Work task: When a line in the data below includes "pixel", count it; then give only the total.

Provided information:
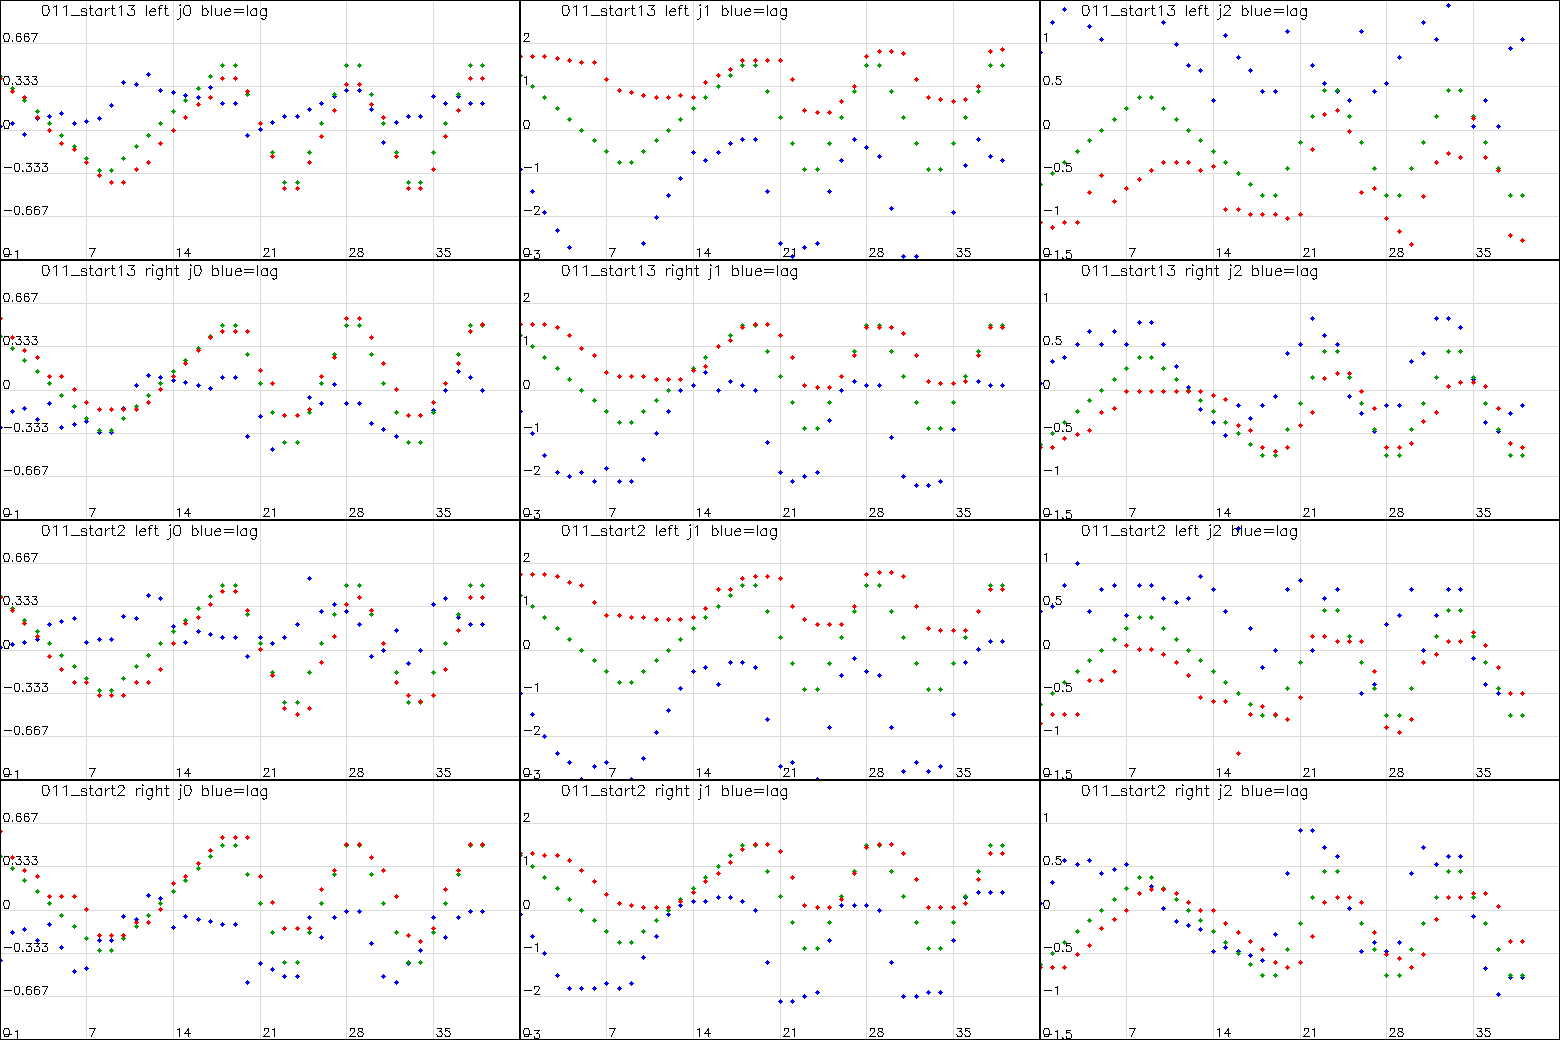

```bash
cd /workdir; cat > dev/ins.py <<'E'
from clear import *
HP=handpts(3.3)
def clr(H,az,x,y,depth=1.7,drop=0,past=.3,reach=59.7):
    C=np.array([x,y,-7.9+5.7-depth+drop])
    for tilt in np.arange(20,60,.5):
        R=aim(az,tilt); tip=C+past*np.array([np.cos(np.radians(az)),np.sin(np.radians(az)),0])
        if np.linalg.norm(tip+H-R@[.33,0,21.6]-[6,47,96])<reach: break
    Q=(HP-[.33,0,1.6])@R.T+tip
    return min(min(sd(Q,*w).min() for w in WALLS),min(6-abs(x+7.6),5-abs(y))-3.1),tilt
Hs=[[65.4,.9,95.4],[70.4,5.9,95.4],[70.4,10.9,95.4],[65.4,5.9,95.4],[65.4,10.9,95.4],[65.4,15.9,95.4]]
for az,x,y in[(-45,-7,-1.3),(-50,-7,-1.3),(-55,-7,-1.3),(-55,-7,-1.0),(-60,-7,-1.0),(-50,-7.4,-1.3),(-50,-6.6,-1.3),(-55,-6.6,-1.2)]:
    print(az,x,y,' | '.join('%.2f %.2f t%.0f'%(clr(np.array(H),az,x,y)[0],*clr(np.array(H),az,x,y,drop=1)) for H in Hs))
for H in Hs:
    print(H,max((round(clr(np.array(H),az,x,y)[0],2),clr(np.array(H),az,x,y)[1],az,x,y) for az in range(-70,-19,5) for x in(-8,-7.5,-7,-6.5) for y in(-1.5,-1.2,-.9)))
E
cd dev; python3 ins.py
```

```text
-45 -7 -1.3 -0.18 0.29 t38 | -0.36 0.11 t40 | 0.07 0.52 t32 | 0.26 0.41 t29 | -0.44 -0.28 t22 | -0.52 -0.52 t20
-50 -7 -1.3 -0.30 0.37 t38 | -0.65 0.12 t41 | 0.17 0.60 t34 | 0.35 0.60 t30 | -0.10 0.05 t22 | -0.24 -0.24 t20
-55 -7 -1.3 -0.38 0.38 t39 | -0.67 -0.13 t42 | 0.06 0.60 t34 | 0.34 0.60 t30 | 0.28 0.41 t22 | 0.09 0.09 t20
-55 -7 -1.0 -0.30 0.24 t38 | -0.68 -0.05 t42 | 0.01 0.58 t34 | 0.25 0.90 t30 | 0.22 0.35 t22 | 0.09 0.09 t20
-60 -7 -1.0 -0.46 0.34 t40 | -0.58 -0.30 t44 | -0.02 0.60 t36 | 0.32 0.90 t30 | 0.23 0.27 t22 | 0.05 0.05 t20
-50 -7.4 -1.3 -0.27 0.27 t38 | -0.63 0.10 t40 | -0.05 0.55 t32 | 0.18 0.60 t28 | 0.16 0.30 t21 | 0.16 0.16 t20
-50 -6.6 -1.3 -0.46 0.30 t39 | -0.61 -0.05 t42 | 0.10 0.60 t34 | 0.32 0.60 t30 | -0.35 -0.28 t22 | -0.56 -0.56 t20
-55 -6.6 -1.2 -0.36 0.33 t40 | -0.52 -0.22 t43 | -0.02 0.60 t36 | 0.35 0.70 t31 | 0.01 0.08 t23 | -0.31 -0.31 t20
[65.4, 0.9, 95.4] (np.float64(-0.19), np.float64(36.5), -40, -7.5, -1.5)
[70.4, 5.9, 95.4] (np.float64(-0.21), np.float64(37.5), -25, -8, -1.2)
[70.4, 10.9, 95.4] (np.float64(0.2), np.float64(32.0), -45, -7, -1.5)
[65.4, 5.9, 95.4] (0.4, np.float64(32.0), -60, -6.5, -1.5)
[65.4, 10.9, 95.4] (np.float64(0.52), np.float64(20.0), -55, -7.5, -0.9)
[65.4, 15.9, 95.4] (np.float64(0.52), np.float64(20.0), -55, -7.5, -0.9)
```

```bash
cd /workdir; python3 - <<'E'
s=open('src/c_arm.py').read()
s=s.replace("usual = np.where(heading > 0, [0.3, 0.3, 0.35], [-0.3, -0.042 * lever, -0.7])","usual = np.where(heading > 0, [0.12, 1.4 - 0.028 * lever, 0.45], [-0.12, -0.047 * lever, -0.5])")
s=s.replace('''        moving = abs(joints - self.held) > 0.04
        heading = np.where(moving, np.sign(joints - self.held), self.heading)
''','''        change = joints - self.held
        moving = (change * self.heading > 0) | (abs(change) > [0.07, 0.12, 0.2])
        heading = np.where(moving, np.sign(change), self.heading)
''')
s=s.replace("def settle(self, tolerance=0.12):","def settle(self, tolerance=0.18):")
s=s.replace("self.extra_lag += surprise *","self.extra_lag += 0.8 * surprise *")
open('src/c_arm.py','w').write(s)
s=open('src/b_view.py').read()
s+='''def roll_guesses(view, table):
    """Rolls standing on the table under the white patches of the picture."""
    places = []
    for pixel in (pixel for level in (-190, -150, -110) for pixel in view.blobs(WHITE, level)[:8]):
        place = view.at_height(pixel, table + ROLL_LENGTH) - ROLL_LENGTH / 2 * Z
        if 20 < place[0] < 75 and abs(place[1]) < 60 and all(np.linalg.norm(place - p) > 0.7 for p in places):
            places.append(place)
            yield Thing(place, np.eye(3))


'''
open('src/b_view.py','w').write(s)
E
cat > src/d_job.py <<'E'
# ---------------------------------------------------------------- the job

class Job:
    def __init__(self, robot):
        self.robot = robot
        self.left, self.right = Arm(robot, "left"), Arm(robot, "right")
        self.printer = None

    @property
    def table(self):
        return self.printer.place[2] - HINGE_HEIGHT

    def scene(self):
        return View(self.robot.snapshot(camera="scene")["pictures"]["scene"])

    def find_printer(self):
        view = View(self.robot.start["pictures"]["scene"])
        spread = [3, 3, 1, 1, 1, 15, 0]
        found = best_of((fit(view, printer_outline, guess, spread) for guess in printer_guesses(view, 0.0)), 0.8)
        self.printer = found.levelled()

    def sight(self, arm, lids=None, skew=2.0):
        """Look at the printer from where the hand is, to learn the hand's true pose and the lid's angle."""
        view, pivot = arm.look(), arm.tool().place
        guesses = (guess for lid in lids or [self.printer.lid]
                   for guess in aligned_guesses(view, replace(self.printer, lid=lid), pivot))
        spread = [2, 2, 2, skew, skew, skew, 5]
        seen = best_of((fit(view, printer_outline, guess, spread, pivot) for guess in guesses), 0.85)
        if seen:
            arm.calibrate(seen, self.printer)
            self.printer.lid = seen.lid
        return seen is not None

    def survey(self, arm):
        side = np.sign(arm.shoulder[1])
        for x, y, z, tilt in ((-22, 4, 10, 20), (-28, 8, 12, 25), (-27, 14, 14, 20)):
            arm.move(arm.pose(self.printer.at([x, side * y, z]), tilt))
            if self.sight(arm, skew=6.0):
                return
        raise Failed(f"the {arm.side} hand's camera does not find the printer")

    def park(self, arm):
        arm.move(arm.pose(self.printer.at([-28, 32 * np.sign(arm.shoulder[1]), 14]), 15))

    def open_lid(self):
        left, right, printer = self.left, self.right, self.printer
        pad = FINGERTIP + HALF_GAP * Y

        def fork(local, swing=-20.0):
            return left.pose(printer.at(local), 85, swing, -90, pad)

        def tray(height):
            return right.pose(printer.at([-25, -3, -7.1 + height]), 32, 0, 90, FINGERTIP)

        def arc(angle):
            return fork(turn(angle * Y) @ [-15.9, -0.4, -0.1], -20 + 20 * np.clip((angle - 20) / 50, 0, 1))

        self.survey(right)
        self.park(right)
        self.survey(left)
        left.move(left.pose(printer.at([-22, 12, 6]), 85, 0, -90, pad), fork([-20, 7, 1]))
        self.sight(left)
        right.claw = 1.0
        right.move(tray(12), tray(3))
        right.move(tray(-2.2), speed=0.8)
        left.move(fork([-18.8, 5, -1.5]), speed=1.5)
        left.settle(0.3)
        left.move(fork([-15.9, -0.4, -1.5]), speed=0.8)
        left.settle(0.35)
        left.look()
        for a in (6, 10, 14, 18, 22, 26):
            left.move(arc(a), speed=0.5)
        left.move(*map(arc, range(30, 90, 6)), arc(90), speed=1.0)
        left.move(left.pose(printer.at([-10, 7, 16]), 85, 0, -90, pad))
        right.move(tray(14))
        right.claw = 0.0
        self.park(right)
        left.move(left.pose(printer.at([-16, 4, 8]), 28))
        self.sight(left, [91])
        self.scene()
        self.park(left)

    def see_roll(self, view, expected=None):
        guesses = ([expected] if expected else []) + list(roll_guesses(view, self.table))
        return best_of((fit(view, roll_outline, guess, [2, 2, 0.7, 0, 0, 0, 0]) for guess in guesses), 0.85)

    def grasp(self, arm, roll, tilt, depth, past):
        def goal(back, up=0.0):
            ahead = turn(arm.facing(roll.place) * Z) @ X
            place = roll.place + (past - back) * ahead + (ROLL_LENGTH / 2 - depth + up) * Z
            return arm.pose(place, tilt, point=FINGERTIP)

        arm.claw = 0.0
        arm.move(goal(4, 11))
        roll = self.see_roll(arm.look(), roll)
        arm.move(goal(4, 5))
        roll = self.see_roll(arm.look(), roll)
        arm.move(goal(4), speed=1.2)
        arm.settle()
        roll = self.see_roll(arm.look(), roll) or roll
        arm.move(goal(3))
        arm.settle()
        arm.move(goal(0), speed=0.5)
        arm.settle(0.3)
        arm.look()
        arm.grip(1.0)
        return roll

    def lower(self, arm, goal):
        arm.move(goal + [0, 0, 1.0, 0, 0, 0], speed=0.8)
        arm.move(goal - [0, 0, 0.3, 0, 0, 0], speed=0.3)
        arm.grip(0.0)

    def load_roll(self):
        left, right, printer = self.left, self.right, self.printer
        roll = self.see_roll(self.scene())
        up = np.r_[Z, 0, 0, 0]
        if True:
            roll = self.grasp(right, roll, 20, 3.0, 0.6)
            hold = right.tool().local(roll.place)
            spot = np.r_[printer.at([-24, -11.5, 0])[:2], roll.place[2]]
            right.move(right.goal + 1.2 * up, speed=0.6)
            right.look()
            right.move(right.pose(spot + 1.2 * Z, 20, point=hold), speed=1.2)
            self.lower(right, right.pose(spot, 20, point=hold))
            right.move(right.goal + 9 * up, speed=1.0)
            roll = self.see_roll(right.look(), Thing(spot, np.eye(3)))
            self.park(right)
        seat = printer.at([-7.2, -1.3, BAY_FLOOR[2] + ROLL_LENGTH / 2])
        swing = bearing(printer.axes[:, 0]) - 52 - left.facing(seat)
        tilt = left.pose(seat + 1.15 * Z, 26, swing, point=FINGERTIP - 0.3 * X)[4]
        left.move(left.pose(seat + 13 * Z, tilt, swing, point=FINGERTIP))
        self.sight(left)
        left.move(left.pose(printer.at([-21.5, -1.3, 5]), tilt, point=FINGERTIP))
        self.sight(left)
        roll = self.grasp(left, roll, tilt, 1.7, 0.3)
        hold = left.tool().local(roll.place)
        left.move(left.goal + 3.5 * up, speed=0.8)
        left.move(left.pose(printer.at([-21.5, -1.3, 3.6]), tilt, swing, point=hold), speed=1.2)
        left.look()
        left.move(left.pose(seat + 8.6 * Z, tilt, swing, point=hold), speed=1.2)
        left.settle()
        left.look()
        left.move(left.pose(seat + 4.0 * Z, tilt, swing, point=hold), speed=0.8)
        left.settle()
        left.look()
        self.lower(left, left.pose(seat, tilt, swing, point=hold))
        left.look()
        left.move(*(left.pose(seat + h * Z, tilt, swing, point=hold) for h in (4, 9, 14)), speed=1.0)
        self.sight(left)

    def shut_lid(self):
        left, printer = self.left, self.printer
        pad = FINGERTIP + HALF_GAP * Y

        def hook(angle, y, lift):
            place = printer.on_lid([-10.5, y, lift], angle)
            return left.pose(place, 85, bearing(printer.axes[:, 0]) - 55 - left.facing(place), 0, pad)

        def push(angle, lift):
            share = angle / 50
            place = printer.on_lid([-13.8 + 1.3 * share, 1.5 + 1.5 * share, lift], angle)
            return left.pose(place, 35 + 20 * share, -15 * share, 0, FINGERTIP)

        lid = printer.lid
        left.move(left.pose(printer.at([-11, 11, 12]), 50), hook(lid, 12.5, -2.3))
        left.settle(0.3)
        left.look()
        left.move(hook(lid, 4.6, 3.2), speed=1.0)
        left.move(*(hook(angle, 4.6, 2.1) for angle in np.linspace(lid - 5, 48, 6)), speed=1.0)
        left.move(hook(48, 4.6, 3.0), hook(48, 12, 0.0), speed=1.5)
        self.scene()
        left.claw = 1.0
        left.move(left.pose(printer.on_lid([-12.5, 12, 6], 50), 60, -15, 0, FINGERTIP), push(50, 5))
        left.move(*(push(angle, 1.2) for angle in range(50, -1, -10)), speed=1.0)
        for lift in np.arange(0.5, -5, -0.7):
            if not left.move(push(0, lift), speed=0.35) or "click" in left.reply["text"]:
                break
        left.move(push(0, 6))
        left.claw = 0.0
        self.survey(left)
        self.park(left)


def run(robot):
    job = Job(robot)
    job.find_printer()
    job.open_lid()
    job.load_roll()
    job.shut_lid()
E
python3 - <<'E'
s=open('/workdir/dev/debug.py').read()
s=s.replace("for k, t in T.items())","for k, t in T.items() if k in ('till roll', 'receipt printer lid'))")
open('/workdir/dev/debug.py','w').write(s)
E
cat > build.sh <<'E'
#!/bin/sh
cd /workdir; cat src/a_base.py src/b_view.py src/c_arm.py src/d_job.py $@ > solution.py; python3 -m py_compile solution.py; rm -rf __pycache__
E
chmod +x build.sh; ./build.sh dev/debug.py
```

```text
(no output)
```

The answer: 2